If she is successful in her work, Irvin-Choy’s nanoparticles might one day be used to treat several dangerous conditions experienced by pregnant women, like preeclampsia, a hypertensive state that can be fatal for mom and baby, and various bacterial imbalances that commonly lead to miscarriage. These nanoparticles may also be used to treat genetic conditions in utero, such as Fragile X Syndrome, marked by cognitive and developmental impairments.

It’s especially important work, given that the United States has the worst maternal death rate in the developed world, thanks largely to a “hodgepodge of hospital protocols for dealing with potentially fatal complications,” according to a report on National Public Radio. Due to issues of systemic racism, the data is especially dire for pregnant women of color, who experience significantly higher mortality rates, according to the CDC.

“In the U.S., it’s no surprise you can get sued for pretty much anything,” Irvin-Choy said. “So a lot of doctors will halt an entire situation by doing a C-section. This is a very fast procedure, and we do it very well, but it means we don’t know how to actually treat anything, because no one wants to go that far with legal concerns. So there just isn’t a lot of maternal-fetal health research in general and, because of that, the U.S. is severely behind.”

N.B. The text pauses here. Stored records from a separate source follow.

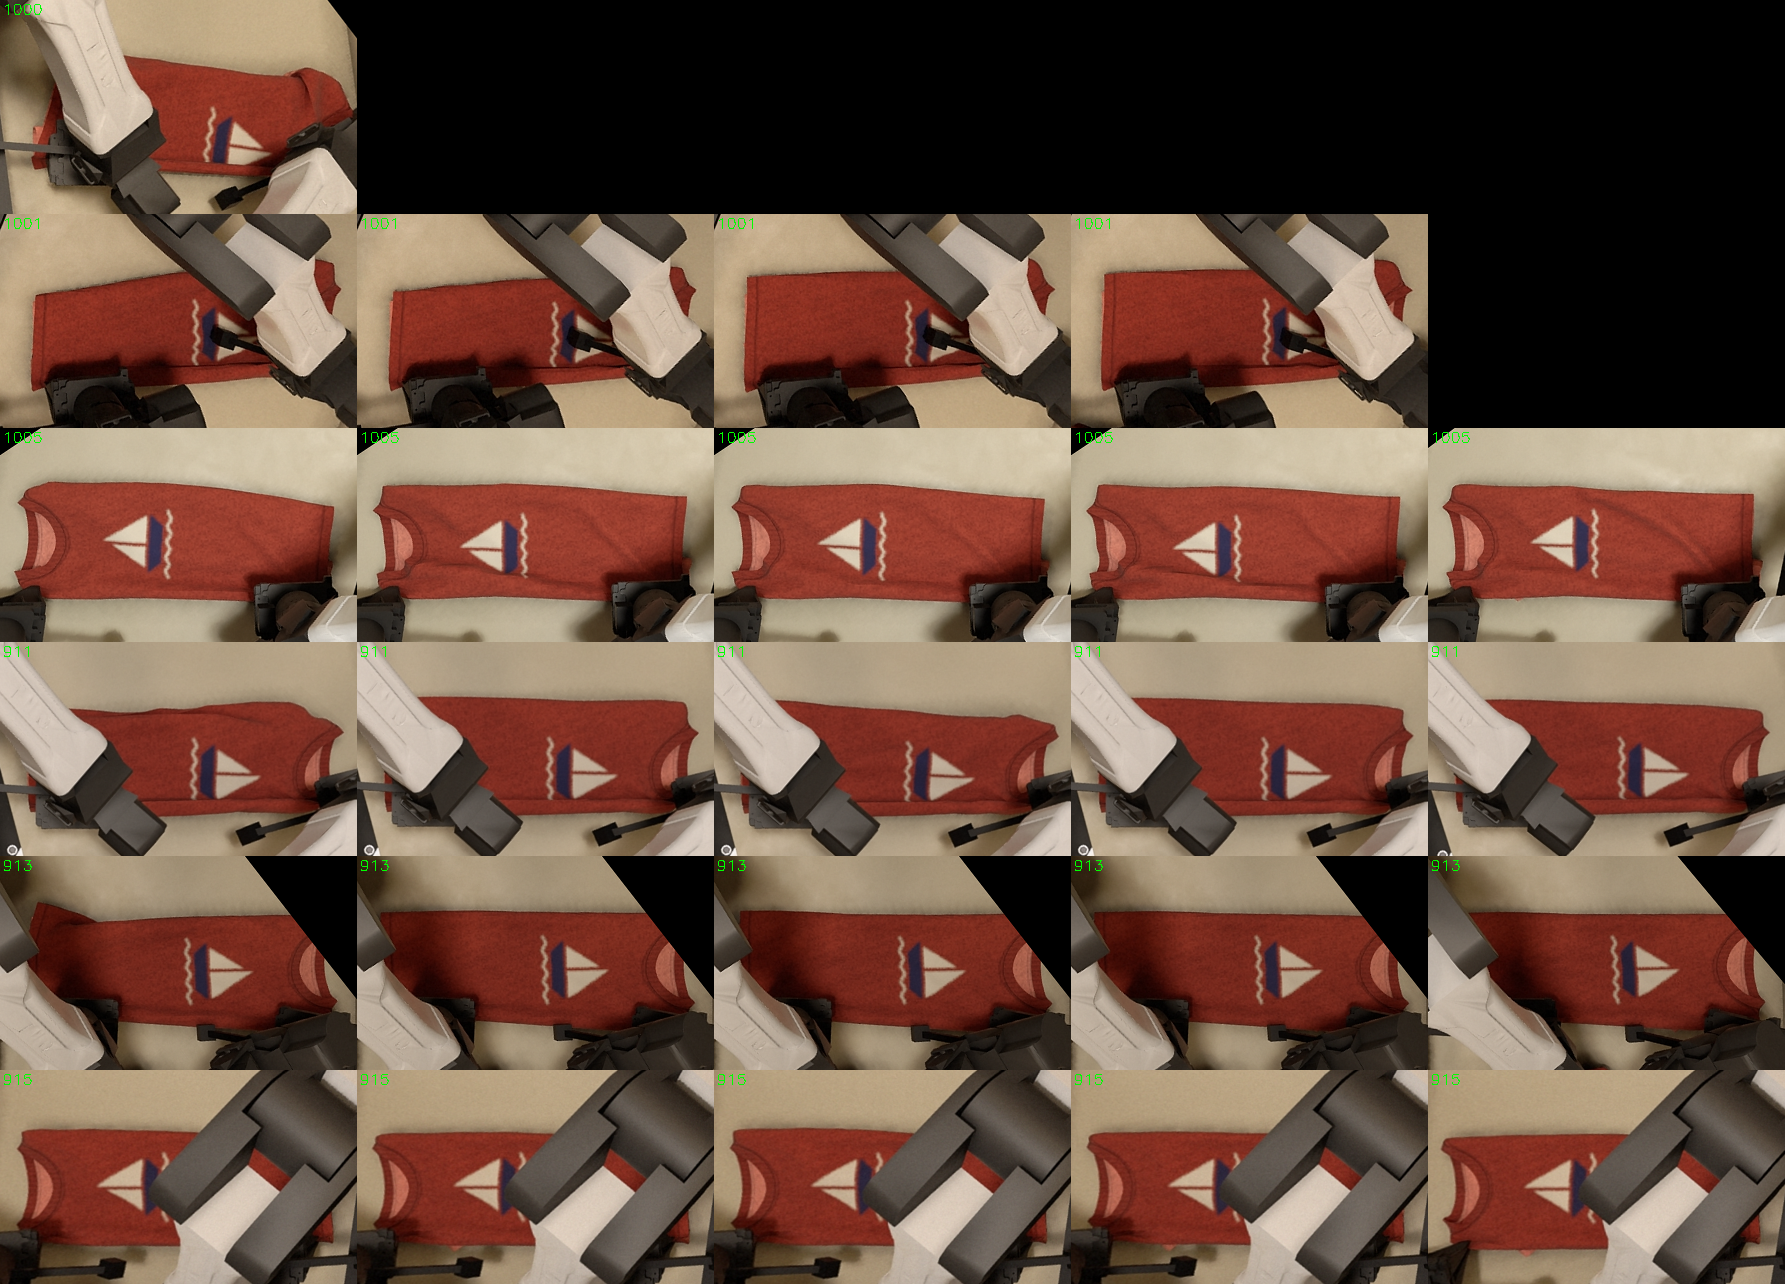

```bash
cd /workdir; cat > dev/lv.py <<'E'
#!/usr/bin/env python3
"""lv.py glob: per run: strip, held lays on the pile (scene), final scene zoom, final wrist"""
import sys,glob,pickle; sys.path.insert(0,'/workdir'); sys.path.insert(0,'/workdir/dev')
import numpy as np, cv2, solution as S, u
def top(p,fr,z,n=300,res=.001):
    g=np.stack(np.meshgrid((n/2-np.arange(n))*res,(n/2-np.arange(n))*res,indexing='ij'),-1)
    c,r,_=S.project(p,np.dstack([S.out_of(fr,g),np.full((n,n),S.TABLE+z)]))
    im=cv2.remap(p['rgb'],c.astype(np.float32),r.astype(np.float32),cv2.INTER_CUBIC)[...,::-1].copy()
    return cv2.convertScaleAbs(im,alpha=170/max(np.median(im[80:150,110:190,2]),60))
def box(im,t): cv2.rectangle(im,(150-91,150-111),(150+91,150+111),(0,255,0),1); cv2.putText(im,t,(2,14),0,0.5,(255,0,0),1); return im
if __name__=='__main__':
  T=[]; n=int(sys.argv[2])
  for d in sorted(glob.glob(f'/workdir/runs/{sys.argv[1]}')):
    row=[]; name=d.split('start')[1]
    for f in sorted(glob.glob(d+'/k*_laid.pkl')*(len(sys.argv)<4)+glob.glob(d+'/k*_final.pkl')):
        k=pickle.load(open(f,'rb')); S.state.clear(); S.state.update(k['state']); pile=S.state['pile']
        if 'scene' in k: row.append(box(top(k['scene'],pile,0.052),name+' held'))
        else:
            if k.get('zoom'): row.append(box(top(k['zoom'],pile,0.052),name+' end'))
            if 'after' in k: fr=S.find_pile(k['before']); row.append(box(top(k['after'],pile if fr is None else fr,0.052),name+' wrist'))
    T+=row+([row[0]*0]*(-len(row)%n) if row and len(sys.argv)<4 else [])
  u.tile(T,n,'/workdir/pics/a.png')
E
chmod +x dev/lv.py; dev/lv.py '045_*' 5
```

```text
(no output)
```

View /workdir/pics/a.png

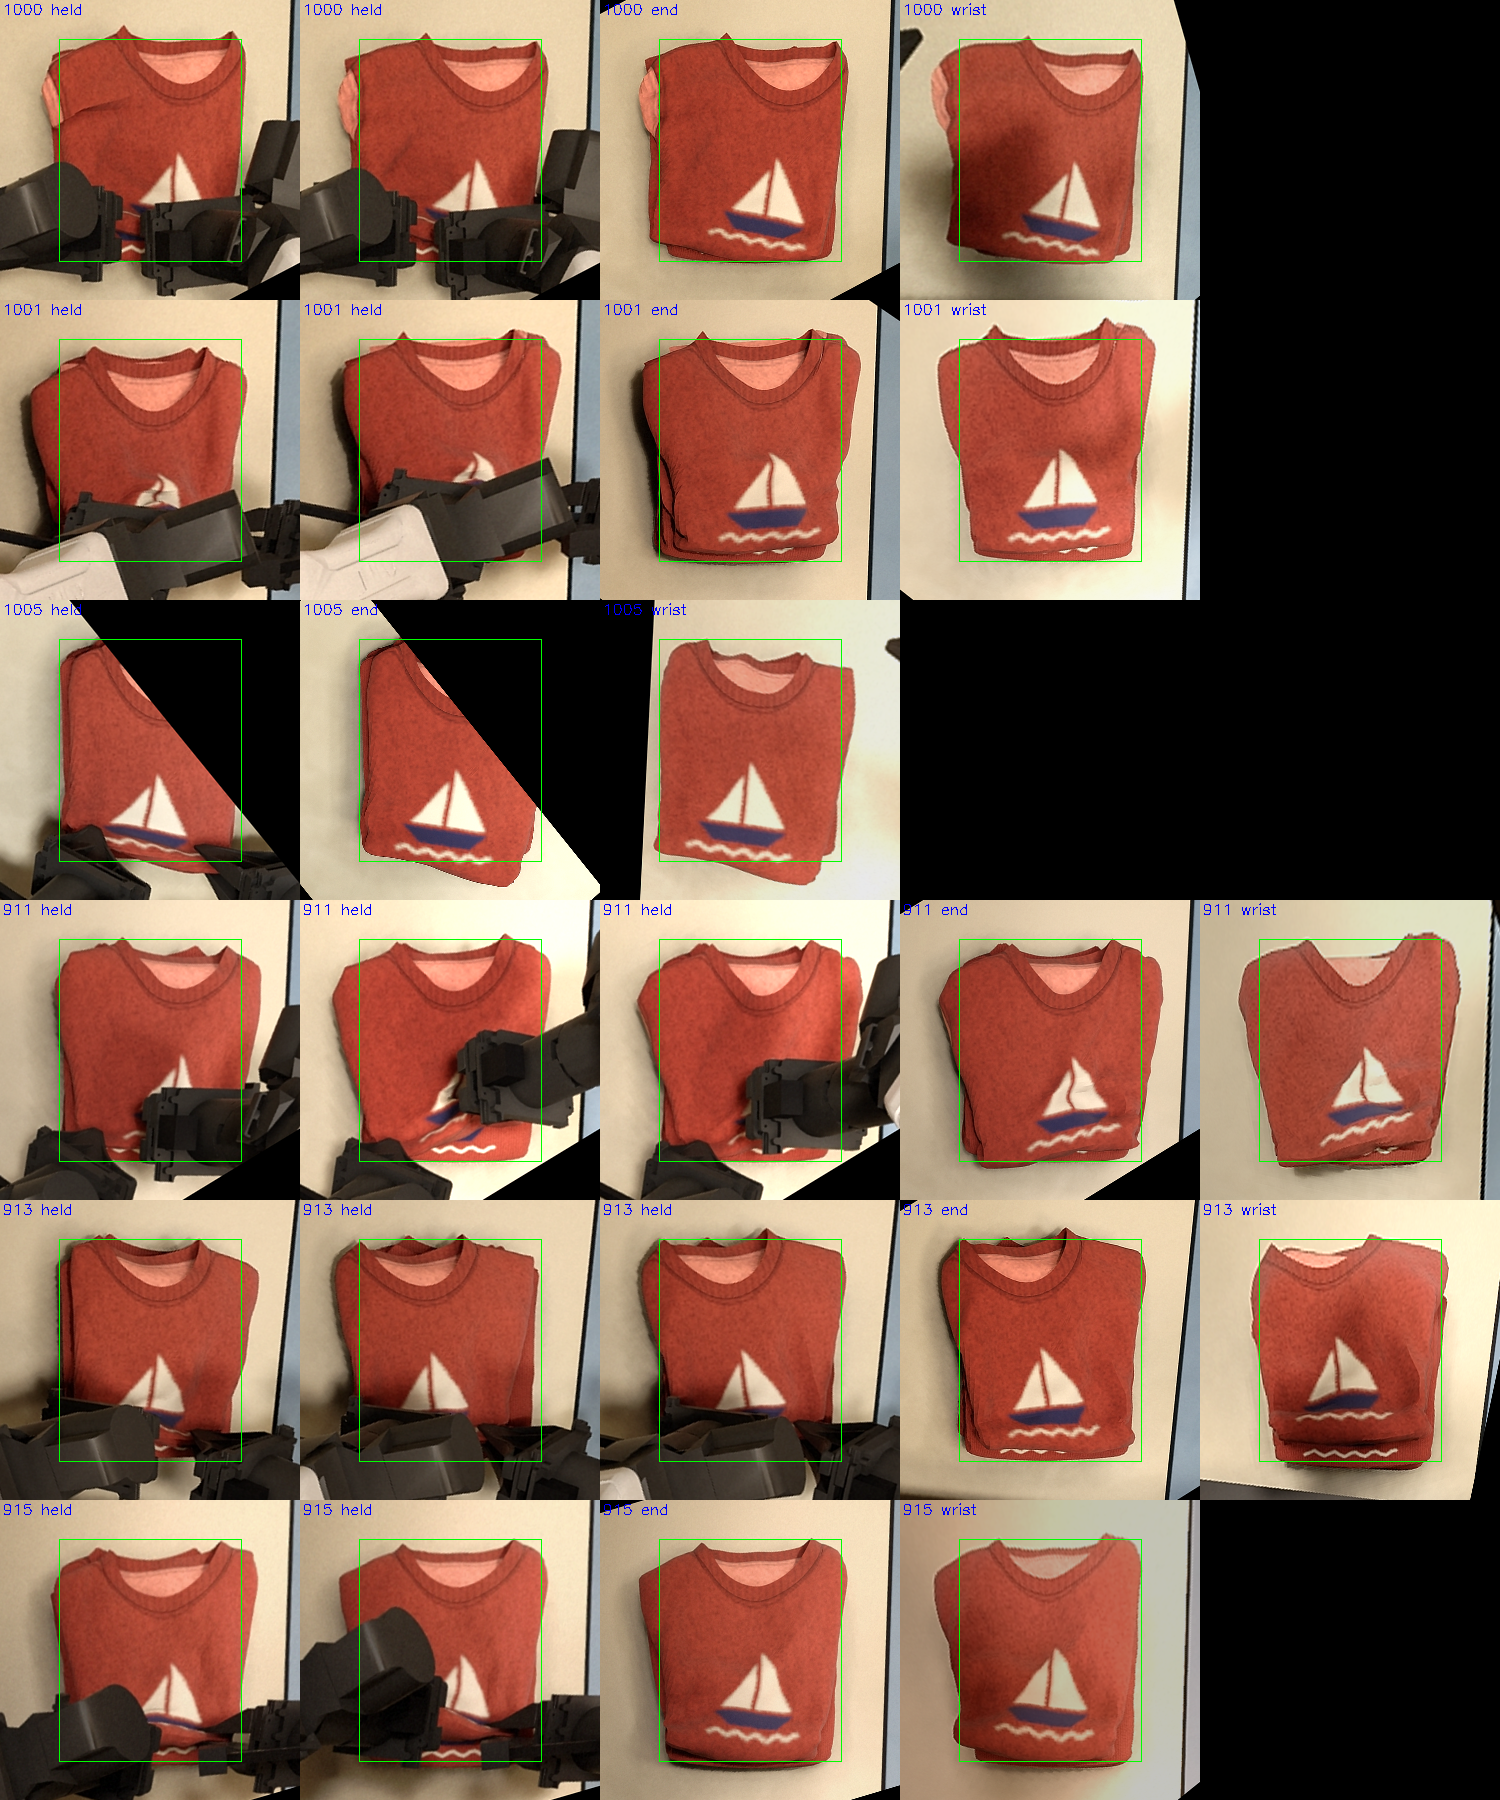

With a little bit of luck and a whole lot of patience, Irvin-Choy hopes to move the needle a bit. Along the way, she will continue blogging about her successes, her failures and — as is often the case with science — those laboratory moments comprising a little bit of both. That experiment that required the fire department three years ago? After much checking and rechecking of the safety protocols, she repeated it sans flames, and the results are set to publish in a scientific journal soon.

“I’m very excited about it,” she said, laughing at the memory. “There’s a rainbow to this story after all.”